Upon subsequent review, the Company determined that the fair value of such
mortgage servicing rights should have been included as part of the fair value of
the mortgage loans acquired as a result of such acquisitions. The effect of this
accounting change resulted in a reduction in reported earnings of $26.5 million.
Additionally, as a result of this accounting change, the goodwill initially
recorded in connection with such acquisitions was reduced resulting in a
reduction of goodwill amortization of approximately $496,000 from the previously
reported figure for the second quarter. On November 19, 1996, the Company
announced that it had determined that certain additional adjustments relating to
the J&J Acquisition and the Greyfriars Acquisition should be made to the
financial statements for the quarter ended June 30, 1996. These adjustments
reflect a change in the accounting treatment with respect to restructuring
charges and deferred taxes recorded as a result of such acquisitions. This
caused an increase in the amount of goodwill recorded which resulted in an
increase of amortization expense as previously reported in the second quarter of
1996 of $170,692. The staff of the Commission requested additional information
from the Company in connection with the accounting related to the J&J
Acquisition and the Greyfriars Acquisition. The Company supplied such requested
information. In mid-October 1997, the Commission authorized its staff to conduct
a formal investigation which, to date, has continued to focus on the issues
surrounding the restatement of the financial statements for the

                                       20
<PAGE>
quarter ended June 30, 1996. The Company is continuing to cooperate fully in
this matter; however, the Commission has not contacted the Company on this
matter since July 1999.

      In the normal course of business, aside from the matters discussed above,
the Company is subject to various legal proceedings and claims, the resolution
of which, in management's opinion, will not have a material adverse effect on
the consolidated financial position or the results of operations of the Company.
As part of its adoption of liquidation accounting, the Company reviewed its
liabilities and determined that adequate accruals exist to pay for the costs to
defend itself from these known contingent liabilities and satisfy the
obligations.

                                       21
<PAGE>
ITEM 2. CHANGES IN SECURITIES AND USE OF PROCEEDS

      Since July 1, 1999, the Company has issued an aggregate of 7,782,615
unregistered securities. Such unregistered securities were issued to creditors
of the Company pursuant to the Company's First Amended Joint Plan of
Reorganization under Chapter 11 of Title 11 of the United States Bankruptcy Code
effective as of July 1, 1999 and were in settlement of claims against the
Company. The unregistered securities were issued pursuant to Section 1145 of the
United States Bankruptcy Code, which exempts such issuances from Section 5 of
the Securities Act of 1933.

ITEM 3. DEFAULTS UPON SENIOR SECURITIES

      None.


ITEM 4. SUBMISSION OF MATTER TO A VOTE OF SECURITY HOLDERS

      At an annual meeting of the shareholders of the Company on September 12,
2000, the shareholders (a) elected D. Richard Thompson, Mark A. Neporent,
Raymond H. Wechsler and Todd R. Snyder as directors of the Company; (b) approved
a plan of liquidation and dissolution of the Company previously adopted by the
Board of Directors; and (c) approved and ratified the appointment of KPMG LLP as
the Company's independent public accountants for the year ending December 31,
2000.

ITEM 5. OTHER INFORMATION

      None.

ITEM 6. EXHIBITS AND REPORTS ON FORM 8-K

Exhibits

   EXHIBIT
   NUMBER                           DESCRIPTION OF EXHIBIT

   3.1**          Certificate of Incorporation of the Company (incorporated by
                  reference to the Company's Form 10-Q for quarter ended June
                  30, 1999)

   3.2**          Bylaws of the Company (incorporated by reference to the
                  Company's Form 10-Q for the quarter ended June 30, 1999)

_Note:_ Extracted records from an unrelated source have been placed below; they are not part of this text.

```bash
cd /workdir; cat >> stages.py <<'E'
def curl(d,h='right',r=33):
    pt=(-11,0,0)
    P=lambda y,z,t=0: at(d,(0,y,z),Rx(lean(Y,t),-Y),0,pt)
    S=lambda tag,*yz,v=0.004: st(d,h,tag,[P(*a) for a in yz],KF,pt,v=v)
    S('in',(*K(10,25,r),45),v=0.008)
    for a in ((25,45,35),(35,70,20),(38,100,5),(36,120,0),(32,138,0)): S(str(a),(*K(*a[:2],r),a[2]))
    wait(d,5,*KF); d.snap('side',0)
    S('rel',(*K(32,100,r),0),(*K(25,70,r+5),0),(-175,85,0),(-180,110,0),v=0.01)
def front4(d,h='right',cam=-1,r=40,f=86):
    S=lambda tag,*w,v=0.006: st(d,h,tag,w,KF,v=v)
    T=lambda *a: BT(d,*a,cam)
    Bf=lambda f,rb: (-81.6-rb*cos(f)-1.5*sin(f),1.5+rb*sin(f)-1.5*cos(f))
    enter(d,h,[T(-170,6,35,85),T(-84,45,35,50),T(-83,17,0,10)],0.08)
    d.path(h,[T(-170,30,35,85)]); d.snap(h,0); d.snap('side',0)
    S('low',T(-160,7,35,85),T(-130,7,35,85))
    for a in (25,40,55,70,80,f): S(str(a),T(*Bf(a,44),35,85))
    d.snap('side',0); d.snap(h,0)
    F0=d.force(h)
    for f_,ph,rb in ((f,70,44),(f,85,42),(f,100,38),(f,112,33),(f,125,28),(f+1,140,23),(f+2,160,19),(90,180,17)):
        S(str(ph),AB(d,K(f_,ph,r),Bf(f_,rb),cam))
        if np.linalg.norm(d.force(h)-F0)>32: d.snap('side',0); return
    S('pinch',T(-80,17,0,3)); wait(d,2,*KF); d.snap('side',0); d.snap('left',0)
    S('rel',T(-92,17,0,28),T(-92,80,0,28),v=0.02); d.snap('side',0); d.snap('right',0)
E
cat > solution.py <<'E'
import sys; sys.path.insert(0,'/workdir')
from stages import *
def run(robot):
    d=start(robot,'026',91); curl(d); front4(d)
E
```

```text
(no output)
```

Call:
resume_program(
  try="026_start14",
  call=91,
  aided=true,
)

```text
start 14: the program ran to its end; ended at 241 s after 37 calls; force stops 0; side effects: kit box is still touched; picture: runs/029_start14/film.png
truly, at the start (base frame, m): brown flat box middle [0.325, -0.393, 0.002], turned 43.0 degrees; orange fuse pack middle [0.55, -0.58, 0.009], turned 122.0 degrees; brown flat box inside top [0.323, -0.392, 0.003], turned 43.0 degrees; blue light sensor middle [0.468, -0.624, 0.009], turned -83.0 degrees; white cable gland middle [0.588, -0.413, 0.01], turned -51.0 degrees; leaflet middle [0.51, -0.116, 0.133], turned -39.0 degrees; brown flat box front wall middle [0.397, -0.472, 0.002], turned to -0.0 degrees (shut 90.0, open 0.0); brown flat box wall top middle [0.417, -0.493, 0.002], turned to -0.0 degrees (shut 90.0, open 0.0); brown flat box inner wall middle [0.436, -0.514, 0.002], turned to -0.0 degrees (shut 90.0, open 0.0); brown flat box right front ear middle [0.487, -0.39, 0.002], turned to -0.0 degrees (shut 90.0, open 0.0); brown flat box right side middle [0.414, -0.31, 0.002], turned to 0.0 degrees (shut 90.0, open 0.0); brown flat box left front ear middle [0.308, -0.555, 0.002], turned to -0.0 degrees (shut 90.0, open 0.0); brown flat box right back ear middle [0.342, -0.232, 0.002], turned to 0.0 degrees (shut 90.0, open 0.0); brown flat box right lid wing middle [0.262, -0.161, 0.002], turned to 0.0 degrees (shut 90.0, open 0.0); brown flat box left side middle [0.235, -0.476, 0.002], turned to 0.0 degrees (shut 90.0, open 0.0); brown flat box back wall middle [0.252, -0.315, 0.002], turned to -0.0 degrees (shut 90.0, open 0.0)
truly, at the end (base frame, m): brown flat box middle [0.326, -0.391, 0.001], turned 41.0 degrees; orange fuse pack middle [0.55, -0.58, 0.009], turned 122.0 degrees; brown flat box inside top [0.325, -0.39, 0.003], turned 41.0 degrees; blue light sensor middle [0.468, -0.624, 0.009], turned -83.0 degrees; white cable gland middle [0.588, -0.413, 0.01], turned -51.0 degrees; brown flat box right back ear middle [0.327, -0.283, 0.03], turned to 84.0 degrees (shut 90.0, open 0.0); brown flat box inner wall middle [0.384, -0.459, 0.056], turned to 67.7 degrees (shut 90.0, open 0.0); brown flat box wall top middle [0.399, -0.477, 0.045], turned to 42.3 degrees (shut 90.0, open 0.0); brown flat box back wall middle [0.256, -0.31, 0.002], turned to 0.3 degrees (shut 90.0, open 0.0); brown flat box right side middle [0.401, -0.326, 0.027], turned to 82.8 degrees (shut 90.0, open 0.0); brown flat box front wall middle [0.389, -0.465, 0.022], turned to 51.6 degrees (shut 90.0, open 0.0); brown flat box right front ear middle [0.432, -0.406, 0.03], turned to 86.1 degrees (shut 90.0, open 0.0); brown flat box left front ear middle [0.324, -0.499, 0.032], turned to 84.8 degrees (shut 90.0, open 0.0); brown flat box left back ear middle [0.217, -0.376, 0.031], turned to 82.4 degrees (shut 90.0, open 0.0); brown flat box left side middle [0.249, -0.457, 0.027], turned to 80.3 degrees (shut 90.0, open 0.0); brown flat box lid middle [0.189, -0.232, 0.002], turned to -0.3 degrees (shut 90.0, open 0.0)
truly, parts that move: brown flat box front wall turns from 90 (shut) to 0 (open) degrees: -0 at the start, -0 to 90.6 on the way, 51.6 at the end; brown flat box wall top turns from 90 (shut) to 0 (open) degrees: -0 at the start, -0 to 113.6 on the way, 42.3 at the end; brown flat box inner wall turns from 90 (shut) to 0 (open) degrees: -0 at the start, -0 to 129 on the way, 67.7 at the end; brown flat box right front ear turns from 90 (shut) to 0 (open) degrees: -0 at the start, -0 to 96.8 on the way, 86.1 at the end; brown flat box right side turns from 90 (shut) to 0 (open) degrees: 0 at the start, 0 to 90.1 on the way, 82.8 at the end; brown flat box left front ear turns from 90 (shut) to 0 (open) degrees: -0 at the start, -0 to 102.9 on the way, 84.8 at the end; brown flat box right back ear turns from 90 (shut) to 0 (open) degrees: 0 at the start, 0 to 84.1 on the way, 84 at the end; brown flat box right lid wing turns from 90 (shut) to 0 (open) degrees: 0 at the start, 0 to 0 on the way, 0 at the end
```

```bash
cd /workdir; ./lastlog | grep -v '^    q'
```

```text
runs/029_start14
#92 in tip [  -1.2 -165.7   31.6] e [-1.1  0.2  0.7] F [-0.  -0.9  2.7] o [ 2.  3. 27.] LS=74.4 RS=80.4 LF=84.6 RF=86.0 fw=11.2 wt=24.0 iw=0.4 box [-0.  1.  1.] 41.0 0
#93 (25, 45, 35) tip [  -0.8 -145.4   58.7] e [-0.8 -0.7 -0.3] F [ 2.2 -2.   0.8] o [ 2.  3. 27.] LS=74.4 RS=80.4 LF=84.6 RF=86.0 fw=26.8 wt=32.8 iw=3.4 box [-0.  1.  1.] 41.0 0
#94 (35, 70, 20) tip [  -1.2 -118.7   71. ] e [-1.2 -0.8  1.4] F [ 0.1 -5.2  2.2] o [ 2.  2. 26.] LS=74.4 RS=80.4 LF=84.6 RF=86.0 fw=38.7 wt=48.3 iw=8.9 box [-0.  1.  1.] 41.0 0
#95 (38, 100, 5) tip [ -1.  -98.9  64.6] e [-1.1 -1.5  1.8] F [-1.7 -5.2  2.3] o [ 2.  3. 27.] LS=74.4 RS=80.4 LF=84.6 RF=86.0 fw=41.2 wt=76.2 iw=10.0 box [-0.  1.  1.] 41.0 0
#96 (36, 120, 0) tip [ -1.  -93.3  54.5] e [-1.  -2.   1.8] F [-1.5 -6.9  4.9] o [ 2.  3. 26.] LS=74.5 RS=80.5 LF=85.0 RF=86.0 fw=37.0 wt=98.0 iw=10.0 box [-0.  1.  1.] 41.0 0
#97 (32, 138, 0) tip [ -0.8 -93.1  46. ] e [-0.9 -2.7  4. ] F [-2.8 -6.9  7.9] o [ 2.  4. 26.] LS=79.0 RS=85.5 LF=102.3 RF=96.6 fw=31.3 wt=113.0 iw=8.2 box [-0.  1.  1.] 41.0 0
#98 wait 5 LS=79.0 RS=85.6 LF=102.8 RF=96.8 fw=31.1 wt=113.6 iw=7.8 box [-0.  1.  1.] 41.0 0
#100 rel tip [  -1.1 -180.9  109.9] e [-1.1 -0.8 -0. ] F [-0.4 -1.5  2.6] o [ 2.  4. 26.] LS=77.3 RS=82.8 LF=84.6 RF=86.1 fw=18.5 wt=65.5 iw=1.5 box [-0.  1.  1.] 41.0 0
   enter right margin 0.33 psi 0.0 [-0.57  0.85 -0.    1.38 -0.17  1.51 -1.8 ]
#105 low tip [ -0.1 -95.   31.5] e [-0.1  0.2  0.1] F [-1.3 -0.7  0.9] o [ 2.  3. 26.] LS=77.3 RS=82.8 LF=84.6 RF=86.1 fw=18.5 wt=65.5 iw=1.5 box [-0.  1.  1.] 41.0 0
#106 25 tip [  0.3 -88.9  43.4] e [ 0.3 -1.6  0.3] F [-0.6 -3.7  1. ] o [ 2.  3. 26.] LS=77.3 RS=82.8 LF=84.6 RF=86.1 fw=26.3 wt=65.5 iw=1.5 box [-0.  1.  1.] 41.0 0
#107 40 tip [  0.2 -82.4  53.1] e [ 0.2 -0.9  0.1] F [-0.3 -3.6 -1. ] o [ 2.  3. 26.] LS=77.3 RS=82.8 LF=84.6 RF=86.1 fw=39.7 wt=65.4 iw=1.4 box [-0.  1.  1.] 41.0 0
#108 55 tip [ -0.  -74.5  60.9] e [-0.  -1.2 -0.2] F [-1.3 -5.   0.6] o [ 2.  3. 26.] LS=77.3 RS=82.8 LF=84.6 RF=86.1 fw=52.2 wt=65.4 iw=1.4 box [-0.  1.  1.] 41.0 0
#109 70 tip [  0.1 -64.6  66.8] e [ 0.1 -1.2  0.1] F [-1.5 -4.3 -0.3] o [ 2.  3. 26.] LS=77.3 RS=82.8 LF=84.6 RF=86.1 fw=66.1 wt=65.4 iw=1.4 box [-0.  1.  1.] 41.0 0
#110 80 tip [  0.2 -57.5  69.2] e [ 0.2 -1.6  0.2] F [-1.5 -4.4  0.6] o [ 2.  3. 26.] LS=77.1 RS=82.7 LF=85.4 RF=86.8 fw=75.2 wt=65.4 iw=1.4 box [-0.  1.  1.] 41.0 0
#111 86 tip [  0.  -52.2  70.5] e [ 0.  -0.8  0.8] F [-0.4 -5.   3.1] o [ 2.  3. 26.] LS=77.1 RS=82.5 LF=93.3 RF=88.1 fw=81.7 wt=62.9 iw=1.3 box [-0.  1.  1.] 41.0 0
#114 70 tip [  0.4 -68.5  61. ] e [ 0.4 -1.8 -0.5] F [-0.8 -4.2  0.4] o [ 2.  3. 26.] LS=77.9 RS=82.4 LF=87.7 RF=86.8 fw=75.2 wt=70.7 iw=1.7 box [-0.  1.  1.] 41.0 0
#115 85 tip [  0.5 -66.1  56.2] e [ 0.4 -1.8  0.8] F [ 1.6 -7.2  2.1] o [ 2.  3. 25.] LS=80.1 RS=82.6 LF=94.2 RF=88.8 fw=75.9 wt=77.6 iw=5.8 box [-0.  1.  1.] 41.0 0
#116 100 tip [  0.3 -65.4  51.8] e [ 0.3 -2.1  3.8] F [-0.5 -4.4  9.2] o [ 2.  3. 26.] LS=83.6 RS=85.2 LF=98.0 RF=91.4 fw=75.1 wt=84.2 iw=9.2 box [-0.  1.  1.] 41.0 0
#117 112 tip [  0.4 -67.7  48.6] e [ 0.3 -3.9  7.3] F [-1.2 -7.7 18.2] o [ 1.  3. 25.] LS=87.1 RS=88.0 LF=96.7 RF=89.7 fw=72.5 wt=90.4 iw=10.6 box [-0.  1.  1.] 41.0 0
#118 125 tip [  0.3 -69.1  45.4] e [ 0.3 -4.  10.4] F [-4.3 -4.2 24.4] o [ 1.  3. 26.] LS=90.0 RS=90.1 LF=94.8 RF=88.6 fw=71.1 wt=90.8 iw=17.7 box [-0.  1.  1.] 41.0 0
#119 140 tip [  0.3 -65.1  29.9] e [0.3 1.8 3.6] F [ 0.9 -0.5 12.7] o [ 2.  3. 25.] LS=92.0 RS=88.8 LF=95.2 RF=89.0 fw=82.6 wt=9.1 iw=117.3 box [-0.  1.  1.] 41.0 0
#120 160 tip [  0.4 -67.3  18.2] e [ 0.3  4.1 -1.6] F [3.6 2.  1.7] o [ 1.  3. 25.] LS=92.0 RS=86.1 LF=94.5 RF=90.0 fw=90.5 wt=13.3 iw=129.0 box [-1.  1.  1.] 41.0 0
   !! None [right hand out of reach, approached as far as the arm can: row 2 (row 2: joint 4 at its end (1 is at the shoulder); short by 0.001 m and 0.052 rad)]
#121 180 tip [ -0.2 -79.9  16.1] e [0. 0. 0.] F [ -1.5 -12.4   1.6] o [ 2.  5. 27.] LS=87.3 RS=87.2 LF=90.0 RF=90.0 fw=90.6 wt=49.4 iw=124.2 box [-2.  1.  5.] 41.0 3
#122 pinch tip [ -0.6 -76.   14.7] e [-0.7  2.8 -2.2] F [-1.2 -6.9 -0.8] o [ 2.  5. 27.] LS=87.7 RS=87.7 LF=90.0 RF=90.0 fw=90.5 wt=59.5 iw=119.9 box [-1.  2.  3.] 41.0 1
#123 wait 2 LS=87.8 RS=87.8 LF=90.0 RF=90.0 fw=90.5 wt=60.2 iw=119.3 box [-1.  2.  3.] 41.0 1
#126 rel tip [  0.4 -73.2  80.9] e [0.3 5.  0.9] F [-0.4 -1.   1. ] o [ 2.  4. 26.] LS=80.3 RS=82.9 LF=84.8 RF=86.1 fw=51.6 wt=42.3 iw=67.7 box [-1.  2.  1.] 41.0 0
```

   10.1**         Agreement with AEGIS Mortgage Corporation - Service Agreement,
                  dated September 1, 1999 (incorporated by reference to the
                  Company's Form 10-Q for the quarter ended September 30, 1999)

   27.1*          Financial Data Schedule

   99.1**         Final Decree, dated May 4, 2000 (incorporated by reference to
                  the Company's Form 10-Q for the quarter ended June 30, 2000)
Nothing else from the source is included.